Electrolytic Capacitors
Electrolytic capacitors are capacitors in which one or both of the "plates" is a non-metallic conductive substance, an electrolyte. Electrolytes have lower conductivity than metals, so are only used in capacitors when metallic plate is not practical, such as when the dielectric surface is fragile or rough in shape or when ionic current is required to maintain the dielectric integrity. The dielectric material of electrolytic capacitors is produced from the anode metal itself in what is known as the forming (or anodizing process. During this process, current flows from the anode metal – which must be a valve metal such as aluminum, niobium, tantalum, titanium, or silicon – through a conductive bath of a special forming electrolyte to the bath cathode. The flow of current causes an insulating metal oxide to grow out of and into the surface of the anode. The thickness, structure and composition of this insulating layer determine its dielectric strength. The applied potential between the anode metal and the bath cathode must be above the oxide breakdown voltage before significant current will flow. As current flows, the breakdown strength (formed voltage) and oxide thickness increase.

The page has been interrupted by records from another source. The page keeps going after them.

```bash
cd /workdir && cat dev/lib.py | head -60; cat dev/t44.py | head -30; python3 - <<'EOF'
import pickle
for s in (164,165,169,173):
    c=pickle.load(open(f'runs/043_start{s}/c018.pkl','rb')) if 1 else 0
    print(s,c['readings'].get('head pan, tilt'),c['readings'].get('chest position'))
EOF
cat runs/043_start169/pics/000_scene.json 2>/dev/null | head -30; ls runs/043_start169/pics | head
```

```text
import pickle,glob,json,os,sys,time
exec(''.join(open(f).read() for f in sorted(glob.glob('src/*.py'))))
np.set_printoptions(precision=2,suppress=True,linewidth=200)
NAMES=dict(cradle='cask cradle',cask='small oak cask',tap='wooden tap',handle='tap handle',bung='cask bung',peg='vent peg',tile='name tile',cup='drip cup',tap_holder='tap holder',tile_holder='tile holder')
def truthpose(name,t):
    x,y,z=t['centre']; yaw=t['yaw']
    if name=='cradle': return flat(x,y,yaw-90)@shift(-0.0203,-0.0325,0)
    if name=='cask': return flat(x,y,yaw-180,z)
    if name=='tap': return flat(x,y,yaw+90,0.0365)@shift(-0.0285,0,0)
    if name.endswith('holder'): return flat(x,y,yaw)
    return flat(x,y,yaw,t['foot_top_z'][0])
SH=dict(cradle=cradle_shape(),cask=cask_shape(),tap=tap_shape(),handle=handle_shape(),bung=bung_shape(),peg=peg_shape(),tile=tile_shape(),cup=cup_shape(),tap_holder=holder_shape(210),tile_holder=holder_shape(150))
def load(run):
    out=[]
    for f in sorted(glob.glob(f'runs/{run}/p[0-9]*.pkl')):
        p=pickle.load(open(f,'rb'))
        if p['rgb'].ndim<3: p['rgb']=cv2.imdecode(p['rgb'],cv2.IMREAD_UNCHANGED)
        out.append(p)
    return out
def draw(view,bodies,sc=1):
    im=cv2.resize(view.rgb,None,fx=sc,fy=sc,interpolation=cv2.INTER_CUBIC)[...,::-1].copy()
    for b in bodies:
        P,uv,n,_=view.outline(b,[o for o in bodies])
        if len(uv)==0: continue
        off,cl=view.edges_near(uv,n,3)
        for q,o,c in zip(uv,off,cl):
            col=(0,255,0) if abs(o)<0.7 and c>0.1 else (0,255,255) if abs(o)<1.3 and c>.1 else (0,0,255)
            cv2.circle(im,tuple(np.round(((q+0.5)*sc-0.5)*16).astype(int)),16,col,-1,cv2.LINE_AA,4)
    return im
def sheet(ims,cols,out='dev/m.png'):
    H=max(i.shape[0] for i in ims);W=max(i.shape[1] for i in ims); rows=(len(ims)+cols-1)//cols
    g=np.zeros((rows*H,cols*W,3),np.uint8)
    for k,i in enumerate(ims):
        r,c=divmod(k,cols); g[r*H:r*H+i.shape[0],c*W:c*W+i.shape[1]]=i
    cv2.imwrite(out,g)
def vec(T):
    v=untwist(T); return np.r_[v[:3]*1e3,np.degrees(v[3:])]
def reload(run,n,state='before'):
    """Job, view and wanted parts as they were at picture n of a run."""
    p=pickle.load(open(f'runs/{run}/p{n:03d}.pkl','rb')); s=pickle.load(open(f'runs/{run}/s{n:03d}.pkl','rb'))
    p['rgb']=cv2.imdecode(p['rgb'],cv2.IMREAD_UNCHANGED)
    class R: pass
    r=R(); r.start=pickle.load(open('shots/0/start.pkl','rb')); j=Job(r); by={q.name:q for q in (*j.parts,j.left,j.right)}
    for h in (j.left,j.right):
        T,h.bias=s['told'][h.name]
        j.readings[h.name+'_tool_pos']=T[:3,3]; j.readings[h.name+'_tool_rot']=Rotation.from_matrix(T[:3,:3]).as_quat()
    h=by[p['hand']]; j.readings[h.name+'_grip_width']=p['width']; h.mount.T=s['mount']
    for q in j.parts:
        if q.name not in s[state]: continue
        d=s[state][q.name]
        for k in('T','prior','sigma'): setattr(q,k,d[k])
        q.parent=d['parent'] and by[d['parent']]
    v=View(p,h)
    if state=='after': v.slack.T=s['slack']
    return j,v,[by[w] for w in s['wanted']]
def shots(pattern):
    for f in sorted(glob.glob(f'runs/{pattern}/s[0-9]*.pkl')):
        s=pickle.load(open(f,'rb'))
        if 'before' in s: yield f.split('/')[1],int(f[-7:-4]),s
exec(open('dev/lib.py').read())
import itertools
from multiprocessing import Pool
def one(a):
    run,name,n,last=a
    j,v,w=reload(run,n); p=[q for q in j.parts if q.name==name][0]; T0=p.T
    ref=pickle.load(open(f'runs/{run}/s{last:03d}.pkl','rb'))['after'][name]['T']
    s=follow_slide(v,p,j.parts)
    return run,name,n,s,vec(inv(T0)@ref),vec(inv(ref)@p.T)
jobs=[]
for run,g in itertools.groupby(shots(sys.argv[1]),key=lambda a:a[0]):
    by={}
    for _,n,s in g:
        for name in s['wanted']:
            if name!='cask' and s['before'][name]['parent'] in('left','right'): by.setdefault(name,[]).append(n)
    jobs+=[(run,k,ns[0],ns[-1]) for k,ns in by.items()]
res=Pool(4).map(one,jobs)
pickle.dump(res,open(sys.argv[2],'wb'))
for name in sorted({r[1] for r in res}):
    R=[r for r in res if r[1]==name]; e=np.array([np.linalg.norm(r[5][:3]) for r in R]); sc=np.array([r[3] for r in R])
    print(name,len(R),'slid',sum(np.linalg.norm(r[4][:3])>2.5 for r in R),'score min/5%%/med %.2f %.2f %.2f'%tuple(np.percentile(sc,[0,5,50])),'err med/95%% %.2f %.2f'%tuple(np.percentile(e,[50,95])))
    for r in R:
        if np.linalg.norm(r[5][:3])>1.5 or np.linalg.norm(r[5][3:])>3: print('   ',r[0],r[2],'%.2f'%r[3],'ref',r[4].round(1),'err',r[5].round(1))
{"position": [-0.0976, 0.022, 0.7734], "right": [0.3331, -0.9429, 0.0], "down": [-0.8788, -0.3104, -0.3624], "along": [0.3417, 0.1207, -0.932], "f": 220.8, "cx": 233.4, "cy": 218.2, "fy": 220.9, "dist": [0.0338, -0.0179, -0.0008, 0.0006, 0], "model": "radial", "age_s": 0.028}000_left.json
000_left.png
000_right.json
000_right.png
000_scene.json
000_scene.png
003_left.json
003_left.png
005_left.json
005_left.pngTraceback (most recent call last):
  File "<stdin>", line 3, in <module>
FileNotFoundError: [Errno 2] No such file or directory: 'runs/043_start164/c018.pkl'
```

The electrolysis reaction was investigated by Michael Faraday in the 1700's. A relationship between the charge flow through the system and the amount of product (in this case, metallic oxide) was found to exist. Faraday noted the relationship between gram-equivalents of product and charge transfer for all ideal (stoichiometric) electrolysis reactions in what is now known as Faraday's Law. Departures from this relationship exist for the process of oxide formation on anode metals, since some oxide can be grown chemically and thermally to reduce the electrical energy requirements in the formation process, which can cost several dollars per kilogram of anode produced. Also there can be some undesirable side reactions during the formation process which do not contribute to oxide formation. In the formation process, brittle metallic oxide is grown upon the metal foil, which is usually rough in shape. The anode metal is therefore in intimate contact with one side of the oxide dielectric. The electrolyte is used to make contact between the other side of the oxide and the cathode plate.
The advantage of electrolytic capacitors is the high capacitance per unit volume and per unit cost. The high capacitance arises from the high dielectric constant, the high breakdown field strength, the rough surface, and the extremely small, uniform thickness of the anodically formed metallic oxide. The reason that electrolytic capacitors have such uniform dielectric stress and can operate at such high field strength, within 80% of their breakdown strength, on the order of 1,000 volts/µm, is due to two reasons. First, the original anodization ("formation") process is performed at a fixed voltage, and the dielectric grows everywhere to whatever thickness is required to support that voltage. Second, once the foil is in a capacitor, the capacitor "fill" electrolyte continues the healing work of the original forming electrolyte, repairing and thickening the dielectric locally as required. This healing process is driven by the capacitor's dc leakage current, which is drawn whenever a dc voltage is applied to the capacitor, that is, whenever it is in operation. In fact, electrolytic capacitors often last longer when they are in continuous, mild use that when they are only charged up briefly every year or decade.
The disadvantage of electrolytic capacitors is the non-ideal, lossy characteristics which arise from the semiconductive oxide properties, double-layer effects from the electrolyte-oxide charge-space region, resistive losses from the high electrolyte resistivity, frequency response rolloff due to the roughness of the surface oxide, and finite capacitor life due to breakdown and degradation of the electrolyte. Some of these considerations will be discussed below in more detail from the standpoint of the aluminum electrolytic capacitor.
Also, the anodic oxide dielectric is polar, and so are the electrolytic capacitors (in contrast with the classical, electrostatic capacitors), that is the capacitors must be connected with the correct polarity as marked. Connecting with reverse voltage injects hydrogen ions through the oxide readily, causing high electrical conduction, heating and reduction of the anodic oxide film. Non-polar (or bi-polar) devices can be made by using two anodes instead of an anode and a cathode, or one could connect the positives or negatives of two identical device together, then the other two terminals would form a non-polar device.
Most electrolytic capacitors are constructed using aluminum electrodes, but tantalum and niobium is also used. Aluminum anode is the least expensive at $0.04 per gram. As such, it is used in large (even greater than one liter!) and small (tiny surface-mount) capacitors. Tantalum anode material is over $2.00 per gram but offers high stability, more capacitance (four times that of aluminum), lower resistance (up to 90% lower) per size. It is available as small units (typically less than 5 cm3) and surface mount. Niobium anodic powder is less than $1.00 per gram, much cheaper and more available than tantalum but still much more expensive than aluminum. Capacitance is much more than aluminum, nearly that of tantalum. It is a much newer technology than tantalum.
H.O. Siegmund invented the electrolytic capacitor in 1921. Julius Lilienfeld did much to develop electrolytic theory in the 1920's and 1930's. Cornell Dubilier was at this time the world's largest capacitor company, and did much to develop the technology of etching and anodizing.